The 1918 flu pandemic was unusually deadly and the first of two involving the H1N1 influenza virus.

It infected 500 million people globally, more than one-third of the world’s population, including people on remote Pacific islands and in the Arctic.

It resulted in the deaths of an estimated three to five per cent of the world’s population, making it one of the deadliest natural disasters in human history.

Spanish Flu resulted in the deaths of an estimated three to five per cent of the world’s population, making it one of the deadliest natural disasters in human history.

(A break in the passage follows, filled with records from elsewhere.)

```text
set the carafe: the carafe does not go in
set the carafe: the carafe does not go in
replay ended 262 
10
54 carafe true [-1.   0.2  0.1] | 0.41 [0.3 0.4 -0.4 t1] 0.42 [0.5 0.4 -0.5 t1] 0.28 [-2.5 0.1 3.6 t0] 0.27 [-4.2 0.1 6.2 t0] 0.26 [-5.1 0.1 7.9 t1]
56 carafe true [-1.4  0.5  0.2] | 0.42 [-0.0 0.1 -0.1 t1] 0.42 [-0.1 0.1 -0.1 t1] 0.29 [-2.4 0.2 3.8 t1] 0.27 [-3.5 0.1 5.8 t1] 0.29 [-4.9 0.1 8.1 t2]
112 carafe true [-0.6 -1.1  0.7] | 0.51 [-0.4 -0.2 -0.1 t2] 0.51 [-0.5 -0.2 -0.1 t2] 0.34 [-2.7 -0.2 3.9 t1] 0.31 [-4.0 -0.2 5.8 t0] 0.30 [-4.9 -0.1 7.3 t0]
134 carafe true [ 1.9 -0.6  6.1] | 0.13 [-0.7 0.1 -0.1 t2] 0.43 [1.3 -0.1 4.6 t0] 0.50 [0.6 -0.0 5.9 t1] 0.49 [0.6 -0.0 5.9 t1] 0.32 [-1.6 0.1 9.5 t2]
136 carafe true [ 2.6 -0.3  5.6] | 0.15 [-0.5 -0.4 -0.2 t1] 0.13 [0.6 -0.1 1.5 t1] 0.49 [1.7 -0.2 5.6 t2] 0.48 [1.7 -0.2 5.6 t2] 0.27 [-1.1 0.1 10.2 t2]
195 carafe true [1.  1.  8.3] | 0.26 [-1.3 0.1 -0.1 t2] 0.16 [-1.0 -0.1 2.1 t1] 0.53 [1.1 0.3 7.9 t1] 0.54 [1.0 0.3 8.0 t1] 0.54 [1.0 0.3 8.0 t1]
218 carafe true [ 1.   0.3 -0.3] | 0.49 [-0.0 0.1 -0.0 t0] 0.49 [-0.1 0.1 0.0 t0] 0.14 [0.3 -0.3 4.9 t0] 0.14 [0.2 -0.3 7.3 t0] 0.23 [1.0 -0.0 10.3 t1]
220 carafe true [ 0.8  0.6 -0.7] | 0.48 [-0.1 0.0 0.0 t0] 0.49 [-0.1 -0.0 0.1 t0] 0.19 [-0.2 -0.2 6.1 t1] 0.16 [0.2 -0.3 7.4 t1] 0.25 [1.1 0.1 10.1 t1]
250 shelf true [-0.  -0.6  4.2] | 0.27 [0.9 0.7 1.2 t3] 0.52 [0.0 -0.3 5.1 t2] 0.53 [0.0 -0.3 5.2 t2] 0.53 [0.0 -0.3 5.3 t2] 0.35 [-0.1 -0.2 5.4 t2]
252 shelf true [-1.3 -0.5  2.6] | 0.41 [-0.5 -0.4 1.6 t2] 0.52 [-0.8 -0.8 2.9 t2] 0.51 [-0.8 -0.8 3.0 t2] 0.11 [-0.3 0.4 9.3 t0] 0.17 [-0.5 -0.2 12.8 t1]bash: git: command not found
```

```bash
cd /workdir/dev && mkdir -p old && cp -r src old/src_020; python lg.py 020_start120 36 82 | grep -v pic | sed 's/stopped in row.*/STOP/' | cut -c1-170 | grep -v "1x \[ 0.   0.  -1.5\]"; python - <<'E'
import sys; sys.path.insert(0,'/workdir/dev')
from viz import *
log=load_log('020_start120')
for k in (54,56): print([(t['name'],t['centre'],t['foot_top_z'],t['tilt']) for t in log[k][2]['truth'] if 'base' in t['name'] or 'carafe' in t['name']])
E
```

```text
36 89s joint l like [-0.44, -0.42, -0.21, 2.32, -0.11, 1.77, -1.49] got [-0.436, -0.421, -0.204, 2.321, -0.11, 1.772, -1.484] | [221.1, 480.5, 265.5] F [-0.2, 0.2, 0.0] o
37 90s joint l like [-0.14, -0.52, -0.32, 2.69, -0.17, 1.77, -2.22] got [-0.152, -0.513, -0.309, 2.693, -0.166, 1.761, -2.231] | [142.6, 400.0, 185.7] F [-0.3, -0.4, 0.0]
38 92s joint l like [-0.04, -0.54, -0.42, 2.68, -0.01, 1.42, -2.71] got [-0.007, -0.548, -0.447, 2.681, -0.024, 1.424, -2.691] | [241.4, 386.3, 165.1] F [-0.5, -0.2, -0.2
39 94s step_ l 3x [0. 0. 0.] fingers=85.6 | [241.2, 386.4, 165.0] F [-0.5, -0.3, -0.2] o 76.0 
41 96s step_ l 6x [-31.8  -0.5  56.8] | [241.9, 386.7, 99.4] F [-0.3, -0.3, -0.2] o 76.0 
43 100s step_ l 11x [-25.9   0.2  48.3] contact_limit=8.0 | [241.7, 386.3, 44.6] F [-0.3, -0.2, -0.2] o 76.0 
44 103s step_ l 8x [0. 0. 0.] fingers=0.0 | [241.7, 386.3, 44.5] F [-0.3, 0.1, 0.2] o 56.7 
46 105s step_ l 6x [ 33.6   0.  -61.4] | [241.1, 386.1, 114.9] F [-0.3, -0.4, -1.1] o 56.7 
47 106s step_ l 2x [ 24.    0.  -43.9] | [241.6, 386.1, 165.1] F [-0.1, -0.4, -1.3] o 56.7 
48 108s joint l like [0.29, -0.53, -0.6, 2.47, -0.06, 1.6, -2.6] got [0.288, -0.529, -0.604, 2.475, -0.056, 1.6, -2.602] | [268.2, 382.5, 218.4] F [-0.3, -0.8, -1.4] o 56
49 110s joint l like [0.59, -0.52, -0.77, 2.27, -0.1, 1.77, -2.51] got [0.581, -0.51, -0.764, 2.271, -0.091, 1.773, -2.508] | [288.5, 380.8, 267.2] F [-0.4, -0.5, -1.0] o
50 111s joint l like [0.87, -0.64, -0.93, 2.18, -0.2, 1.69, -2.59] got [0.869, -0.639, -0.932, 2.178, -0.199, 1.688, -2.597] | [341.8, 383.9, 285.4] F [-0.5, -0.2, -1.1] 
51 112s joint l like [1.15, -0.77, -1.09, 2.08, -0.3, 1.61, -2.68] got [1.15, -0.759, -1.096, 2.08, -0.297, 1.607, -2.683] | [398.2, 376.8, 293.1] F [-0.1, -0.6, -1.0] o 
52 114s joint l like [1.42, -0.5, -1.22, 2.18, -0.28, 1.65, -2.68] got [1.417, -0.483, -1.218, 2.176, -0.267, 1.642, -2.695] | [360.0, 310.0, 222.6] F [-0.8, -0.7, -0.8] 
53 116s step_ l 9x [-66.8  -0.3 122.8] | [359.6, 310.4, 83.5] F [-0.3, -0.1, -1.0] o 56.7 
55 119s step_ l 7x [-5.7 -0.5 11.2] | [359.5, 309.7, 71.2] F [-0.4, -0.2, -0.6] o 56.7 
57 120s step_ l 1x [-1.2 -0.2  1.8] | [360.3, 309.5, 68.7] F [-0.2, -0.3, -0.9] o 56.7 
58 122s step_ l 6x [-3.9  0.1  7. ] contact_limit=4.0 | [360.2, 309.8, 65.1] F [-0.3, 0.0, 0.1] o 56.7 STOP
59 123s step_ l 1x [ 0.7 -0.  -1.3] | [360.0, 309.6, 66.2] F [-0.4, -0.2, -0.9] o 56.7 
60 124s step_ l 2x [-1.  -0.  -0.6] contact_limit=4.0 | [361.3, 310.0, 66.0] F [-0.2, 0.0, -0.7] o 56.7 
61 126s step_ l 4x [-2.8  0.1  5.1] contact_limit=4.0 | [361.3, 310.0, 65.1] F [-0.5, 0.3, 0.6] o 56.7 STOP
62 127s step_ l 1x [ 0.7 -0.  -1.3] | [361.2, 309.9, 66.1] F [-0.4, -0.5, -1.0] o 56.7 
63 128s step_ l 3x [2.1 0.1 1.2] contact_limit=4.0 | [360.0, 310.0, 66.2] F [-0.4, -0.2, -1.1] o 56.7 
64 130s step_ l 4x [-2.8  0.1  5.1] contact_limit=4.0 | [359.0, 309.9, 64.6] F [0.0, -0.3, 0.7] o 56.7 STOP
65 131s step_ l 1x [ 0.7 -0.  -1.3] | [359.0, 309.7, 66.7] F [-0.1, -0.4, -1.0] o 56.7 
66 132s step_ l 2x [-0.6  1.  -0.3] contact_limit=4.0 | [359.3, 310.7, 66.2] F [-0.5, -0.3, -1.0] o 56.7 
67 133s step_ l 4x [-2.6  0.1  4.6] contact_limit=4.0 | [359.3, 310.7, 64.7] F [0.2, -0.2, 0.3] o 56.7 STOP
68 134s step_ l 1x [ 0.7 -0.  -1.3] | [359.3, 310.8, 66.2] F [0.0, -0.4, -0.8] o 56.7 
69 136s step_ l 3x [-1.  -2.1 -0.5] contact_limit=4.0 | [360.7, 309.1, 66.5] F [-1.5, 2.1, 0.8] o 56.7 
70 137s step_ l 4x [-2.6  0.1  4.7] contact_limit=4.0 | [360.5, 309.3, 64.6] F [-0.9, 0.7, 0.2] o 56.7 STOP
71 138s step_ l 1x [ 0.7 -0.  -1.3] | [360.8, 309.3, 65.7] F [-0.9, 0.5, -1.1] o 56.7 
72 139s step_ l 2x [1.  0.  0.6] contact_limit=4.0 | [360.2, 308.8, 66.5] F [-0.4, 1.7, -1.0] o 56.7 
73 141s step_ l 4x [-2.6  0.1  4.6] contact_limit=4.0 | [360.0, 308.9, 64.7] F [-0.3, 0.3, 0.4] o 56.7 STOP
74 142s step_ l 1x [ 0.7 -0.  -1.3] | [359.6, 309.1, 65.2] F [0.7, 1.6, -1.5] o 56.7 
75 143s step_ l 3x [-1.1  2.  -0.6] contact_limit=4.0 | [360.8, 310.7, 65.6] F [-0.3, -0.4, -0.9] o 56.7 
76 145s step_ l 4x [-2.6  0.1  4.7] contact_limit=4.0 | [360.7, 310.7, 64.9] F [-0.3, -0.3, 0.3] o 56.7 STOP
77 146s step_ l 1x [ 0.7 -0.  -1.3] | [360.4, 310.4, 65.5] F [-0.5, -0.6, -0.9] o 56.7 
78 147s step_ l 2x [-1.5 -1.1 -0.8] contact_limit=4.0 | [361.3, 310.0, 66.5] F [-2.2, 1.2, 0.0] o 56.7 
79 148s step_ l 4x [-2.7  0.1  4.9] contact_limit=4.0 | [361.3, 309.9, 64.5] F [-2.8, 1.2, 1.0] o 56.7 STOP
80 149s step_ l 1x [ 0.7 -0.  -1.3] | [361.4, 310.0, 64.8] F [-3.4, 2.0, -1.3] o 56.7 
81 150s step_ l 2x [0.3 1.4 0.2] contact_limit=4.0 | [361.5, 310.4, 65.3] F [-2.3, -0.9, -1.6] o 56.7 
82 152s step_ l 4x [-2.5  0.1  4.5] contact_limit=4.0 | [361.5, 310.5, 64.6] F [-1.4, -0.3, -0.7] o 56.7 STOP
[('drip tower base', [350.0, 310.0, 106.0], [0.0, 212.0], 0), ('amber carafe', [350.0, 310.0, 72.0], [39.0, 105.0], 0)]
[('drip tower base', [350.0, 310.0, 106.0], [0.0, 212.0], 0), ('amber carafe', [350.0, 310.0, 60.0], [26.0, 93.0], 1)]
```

This image shows soldiers from Fort Riley, Kansas, ill with the virus

Within months it had killed three times as many as World War I and did it more quickly than any other illness in recorded history.

Most influenza outbreaks disproportionately kill juvenile, elderly, or already weakened patients.

By contrast, the 1918 pandemic predominantly killed previously healthy young adults.

To maintain morale, wartime censors minimised early reports of illness and mortality in Germany, Britain, France, and the United States.

However, newspapers were free to report the epidemic’s effects in Spain.

This created a false impression of Spain as being especially hard hit, leading to the pandemic’s nickname Spanish flu.

The close quarters and massive troop movements of World War I hastened the pandemic and probably both increased transmission and augmented mutation, researchers believe.

The true global mortality rate from the pandemic is not known, but an estimated 10 per cent to 20 per cent of those who were infected died.

This would lead to a death toll of between 50 to 100 million people.